None of us had actually used Kotlin in production before, but this was not mainly because of Kotlin itself (Kotlin has been stable since the start of 2016) but because it was painful to use Kotlin with Spring, our chosen backend framework. Biggest issues were that null-safety, one of the selling points of Kotlin, was not that useful, since platform types (types of values returned from Java code) are nullable by default and a lot of Spring annotations (like Component or Transactional) can’t be used on final classes, which is default in Kotlin. Fortunately in Spring 5, lot of issues with Kotlin-Spring interoperability were solved and we felt comfortable to try it out!

Most of the time our code doesn’t look a lot different from Java code, since we are using frameworks which were written with Java in mind, but when we can and we see it useful, we try to take advantage of Kotlin specific language features.

Data classes

One of our most used features is data classes. Kotlin makes it really easy to define classes that hold data, compare them, change properties (while maintaining immutability) and even destructure properties.

data class User(val id: String, val name: String, val age: Int)

//Usage val user = User("someid", "User Name", 45)

println(user.toString(()) //Prints: User(id="someid", name="User Name", age=45)

val (id, name) = user println(id) //Prints: someid println(name) //Prints: User Name

val newUser = user.copy(name = "New Name") println(newUser) //Prints: User(id="someid", name="New Name", age=45)

Operator overloading

Although operator overloading is often considered harmful, it enables us to write an easy to use Money (value and currency) class.

data class Money(val value: BigDecimal, val currency: Currency) {

operator fun plus(money: BigDecimal): Money = this.copy(value = this.value + money)

operator fun plus(money: Money) = this.doWhenCompatible(money) { this + it.value }

operator fun minus(money: BigDecimal): Money = this.copy(value = this.value - money)

operator fun minus(money: Money) = this.doWhenCompatible(money) { this + it.value }

operator fun times(money: BigDecimal): Money = this.copy(value = this.value * money)
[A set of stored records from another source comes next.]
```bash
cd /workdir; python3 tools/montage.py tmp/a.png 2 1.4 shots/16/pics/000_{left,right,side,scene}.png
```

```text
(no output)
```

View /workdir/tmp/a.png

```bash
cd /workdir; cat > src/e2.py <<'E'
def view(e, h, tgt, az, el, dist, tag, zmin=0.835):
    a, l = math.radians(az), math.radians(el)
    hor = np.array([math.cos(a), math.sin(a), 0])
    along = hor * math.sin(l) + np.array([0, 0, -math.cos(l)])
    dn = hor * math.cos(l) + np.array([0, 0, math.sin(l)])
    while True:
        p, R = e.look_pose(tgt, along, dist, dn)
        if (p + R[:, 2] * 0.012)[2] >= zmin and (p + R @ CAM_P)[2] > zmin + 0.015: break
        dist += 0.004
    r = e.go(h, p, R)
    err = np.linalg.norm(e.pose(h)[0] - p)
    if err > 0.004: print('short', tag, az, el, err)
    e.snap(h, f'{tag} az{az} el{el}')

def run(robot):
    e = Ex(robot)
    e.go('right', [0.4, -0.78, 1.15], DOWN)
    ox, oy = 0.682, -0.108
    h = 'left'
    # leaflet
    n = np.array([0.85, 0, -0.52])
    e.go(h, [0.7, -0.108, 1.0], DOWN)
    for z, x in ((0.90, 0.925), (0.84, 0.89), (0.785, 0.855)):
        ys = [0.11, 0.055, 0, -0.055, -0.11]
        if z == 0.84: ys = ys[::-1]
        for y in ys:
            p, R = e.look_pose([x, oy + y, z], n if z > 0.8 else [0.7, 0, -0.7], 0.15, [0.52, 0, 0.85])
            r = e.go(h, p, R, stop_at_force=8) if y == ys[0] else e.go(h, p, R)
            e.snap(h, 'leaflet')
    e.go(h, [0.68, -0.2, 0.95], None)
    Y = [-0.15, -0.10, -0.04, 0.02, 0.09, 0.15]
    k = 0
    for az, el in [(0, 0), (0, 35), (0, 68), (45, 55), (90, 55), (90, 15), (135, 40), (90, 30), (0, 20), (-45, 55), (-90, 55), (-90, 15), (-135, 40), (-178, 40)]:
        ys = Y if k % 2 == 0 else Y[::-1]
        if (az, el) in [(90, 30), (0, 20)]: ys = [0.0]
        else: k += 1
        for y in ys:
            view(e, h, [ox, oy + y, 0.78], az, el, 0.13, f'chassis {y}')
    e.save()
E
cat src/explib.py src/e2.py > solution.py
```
operator fun times(money: Money) = this.doWhenCompatible(money) { this * it.value }

private fun Money.doWhenCompatible(money: Money, block: (Money) -> T): T {
return if (this.currency != money.currency)
throw IncompatibleCurrencyException("Currencies are not compatible: ${this.currency} ${money.currency}")
else block(money)
}

override fun toString(): String { return "$value $currency" } }

class IncompatibleCurrencyException(override val message: String) : RuntimeException()

// Usage
val oneEuro = Money(BigDecimal.ONE, Currency.EUR)
val twoEuros = oneEuro + oneEuro
val fourEuros = twoEuros * twoEuros
val oneBitcoin = Money(BigDecimal.ONE, Currency.BTC)
oneBitcoin * oneEuro // will throw IncompatibleCurrencyException

Now we can do easy arithmetic operations with Money and BigDecimal instances while having safety of not doing operations between different currencies.

NB! stick with arithmetic operations only when overloading or be hated by all your teammates!

Navigating nullable values

When you first start writing Kotlin as a Java developer, you might struggle with the null checks. If you have nullable values (which is fine in Kotlin because you are forced to handle null so there is no need for the Null Object pattern or Optional) then you might feel weird writing null checks every time you need to access a property of a nullable object. Fortunately, there are many solutions to this problem, depending on what do you need to do with that property or function.

val user: User?

// Get user ID

//If expression (userId is nullable)
val userId = if(user != null) user.id else null

//Elvis operator (userId is not nullable, fail fast)
val userId = user.id ?: throw IllegalStateException("User can not be null at this time")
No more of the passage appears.